Koyapalli Kelappan (Aged 82) born on August 24, 1889, was an Indian politician, independence activist, educationist, and journalist. He was the lead figure of the Indian National Congress in Kerala during the Indian independence movement and was popularly known as “Kerala Gandhi”. After Indian independence, he held various seats in Gandhian organizations. He was the founding member and president of the Nair Service Society and also founded the Kerala Kshetra Samrakshana Samiti (Temple Protection Movement).

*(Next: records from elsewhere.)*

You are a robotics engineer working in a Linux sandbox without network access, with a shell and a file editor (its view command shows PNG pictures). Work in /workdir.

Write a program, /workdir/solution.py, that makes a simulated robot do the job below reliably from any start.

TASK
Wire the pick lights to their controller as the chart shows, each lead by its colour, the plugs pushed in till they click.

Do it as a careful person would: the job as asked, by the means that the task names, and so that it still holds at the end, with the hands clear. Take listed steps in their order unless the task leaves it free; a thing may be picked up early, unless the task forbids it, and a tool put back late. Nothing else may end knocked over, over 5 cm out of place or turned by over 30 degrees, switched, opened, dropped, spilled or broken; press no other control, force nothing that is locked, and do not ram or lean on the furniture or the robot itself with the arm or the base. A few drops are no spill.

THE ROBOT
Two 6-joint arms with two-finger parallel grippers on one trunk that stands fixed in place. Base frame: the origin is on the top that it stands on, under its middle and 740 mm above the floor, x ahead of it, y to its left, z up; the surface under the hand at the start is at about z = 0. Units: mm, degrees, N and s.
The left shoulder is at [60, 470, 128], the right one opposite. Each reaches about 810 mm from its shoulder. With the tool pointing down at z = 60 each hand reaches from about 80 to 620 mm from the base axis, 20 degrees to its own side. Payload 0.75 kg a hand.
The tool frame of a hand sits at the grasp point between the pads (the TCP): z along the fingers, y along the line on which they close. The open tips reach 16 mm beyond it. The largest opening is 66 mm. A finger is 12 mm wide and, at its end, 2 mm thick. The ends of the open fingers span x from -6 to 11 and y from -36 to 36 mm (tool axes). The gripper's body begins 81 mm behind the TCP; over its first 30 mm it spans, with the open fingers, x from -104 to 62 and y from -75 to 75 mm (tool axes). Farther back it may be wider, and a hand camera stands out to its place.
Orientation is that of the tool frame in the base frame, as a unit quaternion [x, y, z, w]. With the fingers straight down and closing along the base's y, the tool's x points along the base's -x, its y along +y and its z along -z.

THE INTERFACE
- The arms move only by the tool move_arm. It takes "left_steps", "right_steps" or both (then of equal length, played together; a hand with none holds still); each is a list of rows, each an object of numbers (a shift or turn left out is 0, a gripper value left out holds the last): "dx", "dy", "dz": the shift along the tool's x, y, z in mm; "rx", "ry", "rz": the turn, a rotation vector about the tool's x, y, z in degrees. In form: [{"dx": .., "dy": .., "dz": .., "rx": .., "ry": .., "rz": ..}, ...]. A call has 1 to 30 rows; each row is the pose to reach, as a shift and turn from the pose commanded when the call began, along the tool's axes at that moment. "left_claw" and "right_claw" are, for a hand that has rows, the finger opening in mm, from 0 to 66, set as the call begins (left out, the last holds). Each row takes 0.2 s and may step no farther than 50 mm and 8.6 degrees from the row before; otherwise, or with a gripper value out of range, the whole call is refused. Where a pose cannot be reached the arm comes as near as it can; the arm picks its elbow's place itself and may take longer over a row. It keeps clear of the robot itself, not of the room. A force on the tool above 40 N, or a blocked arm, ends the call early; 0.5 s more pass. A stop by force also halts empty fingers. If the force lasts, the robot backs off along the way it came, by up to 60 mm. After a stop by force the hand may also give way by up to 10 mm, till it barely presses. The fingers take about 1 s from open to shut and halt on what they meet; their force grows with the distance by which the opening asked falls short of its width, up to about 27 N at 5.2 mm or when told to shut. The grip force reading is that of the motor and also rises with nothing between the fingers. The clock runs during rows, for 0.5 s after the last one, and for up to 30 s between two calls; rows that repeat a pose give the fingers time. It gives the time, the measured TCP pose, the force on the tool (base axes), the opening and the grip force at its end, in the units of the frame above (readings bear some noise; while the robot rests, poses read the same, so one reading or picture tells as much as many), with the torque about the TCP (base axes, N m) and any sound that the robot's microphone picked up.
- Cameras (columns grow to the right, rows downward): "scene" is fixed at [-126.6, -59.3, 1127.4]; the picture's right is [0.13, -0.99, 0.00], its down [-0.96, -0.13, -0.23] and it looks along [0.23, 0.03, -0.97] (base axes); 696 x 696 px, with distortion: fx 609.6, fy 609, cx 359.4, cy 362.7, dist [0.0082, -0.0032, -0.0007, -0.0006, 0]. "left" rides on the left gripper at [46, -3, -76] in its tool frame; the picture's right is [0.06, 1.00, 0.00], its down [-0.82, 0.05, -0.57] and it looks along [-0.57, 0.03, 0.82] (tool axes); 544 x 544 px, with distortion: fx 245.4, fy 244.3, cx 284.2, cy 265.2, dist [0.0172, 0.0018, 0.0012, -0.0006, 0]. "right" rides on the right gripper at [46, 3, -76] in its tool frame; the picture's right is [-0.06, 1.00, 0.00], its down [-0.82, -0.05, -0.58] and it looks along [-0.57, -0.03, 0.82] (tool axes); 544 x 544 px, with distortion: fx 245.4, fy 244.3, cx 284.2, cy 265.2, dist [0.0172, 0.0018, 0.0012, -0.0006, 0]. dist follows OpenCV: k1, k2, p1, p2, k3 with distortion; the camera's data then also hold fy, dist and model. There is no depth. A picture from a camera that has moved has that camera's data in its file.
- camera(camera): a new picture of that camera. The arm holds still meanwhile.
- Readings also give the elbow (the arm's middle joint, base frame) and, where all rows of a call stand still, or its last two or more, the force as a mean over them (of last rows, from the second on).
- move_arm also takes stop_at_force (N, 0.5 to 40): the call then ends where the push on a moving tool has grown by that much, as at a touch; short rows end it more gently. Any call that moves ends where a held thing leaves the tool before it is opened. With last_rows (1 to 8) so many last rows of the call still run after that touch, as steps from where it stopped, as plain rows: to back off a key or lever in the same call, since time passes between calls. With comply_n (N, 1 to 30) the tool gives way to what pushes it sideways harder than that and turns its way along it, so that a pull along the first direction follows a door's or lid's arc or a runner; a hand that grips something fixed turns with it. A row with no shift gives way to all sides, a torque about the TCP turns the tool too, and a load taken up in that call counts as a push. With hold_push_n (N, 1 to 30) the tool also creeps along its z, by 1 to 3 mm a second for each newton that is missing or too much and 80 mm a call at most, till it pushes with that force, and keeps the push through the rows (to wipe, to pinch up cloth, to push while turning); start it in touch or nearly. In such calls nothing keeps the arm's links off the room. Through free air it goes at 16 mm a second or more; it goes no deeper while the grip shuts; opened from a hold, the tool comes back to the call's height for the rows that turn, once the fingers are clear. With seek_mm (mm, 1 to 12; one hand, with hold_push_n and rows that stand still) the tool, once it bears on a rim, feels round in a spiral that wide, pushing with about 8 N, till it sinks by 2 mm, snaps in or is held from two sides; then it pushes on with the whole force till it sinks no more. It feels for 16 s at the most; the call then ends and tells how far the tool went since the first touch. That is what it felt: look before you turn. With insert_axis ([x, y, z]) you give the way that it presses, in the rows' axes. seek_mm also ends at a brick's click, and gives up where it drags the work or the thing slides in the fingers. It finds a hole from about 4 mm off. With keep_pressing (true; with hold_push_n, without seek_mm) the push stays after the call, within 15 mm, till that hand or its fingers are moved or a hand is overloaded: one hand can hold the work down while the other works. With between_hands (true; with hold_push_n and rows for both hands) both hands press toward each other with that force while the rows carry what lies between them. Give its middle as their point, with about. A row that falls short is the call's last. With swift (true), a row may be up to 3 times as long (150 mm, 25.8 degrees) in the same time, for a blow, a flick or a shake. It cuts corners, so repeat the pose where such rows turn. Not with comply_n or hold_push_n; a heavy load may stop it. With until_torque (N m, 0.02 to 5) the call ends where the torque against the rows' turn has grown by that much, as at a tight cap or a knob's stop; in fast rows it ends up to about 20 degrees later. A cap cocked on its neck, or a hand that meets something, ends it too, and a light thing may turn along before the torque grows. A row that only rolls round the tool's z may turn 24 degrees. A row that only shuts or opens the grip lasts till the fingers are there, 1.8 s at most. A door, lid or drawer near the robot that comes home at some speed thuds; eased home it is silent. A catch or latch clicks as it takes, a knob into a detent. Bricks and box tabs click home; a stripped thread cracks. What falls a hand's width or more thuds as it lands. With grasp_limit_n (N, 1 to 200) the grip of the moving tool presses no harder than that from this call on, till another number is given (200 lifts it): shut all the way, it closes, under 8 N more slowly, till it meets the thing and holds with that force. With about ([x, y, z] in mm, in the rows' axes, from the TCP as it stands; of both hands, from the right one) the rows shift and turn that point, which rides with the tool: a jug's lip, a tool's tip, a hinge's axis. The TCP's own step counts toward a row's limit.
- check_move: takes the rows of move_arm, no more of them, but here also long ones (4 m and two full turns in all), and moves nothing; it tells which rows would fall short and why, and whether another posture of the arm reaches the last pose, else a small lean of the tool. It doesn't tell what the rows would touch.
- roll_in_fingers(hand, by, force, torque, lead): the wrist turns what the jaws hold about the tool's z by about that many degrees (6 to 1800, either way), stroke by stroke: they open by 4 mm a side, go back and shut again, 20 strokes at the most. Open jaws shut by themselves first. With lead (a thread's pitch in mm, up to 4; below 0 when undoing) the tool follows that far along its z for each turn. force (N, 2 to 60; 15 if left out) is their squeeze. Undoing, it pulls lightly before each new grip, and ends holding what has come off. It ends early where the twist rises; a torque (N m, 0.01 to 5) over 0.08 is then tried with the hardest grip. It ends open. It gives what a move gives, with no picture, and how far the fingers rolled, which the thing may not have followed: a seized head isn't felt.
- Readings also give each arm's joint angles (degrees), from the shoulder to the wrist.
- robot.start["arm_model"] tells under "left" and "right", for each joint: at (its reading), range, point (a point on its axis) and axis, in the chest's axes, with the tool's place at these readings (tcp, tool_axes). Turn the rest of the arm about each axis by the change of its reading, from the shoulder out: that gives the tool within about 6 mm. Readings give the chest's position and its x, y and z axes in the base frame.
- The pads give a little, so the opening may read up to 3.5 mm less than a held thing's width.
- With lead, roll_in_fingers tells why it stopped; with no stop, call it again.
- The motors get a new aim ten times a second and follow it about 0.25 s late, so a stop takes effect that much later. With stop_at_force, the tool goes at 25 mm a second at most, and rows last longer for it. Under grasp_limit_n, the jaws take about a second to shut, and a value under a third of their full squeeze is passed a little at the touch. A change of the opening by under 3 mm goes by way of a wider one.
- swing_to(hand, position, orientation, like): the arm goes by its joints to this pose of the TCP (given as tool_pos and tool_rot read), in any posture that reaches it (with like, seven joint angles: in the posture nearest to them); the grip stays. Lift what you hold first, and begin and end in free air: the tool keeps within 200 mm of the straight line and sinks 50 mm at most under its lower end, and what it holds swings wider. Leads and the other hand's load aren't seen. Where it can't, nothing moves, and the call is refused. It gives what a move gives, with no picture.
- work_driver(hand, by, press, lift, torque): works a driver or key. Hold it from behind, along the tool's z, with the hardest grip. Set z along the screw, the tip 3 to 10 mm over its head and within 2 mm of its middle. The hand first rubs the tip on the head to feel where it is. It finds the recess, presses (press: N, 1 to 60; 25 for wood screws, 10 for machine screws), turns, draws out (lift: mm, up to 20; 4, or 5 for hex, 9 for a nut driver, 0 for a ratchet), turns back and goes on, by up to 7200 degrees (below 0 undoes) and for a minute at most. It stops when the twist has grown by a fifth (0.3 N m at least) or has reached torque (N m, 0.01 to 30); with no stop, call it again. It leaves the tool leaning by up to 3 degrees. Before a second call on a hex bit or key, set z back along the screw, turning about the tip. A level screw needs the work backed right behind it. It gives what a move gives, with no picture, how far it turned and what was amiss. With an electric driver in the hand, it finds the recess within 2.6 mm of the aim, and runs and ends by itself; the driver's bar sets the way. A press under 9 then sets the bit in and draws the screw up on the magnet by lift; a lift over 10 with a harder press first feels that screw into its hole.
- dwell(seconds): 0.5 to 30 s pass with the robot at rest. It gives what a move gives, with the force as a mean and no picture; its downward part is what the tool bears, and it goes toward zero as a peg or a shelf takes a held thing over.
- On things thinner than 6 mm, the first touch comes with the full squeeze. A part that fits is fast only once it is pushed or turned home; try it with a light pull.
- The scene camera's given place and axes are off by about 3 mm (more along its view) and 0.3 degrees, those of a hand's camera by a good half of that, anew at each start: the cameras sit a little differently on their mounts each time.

Kelappan studied in Calicut and Madras, graduating from the University of Madras before starting his career as a teacher at St. Berchmans High School in Changanassery. He fought relentlessly against untouchability and caste-based discrimination, becoming the earliest person in Kerala, along with K. Kumar, to remove the suffix to his name that implied caste-status. He was called “Kerala Gandhi” for his labour in achieving social reforms and equality for all sections of the people.

Kelappan was a major influence on the Vaikom Satyagraha movement and later led the Guruvayur Satyagraha in 1932. During Gandhi’s visit to Travancore to commemorate the Temple Entry Proclamation, he seconded the most critical resolution reestablishing faith in Gandhiji’s leadership and the forward steps to be taken in conformity with the Gandhian approach to translate the spirit of the move for social equality.

After independence, he left the Congress Party and joined the Kisan Mazdoor Praja Party. He was elected to Parliament from the Ponnani Lok Sabha seat in 1952. At the end of his term, he left active politics and became a Sarvodaya worker and was actively associated with the Bhoodan Movement in Kerala.

Kelappan helped start Mathrubhoomi and was its editor for a number of years. He worked for the unification of Kerala into a new linguistic state and was the president of many Gandhian organizations in Kerala. Towards the end of his life, Kelappan was involved in opposition against communal-based politics in his state, including the “Tali Temple Movement”. He passed away on October 7, 1971.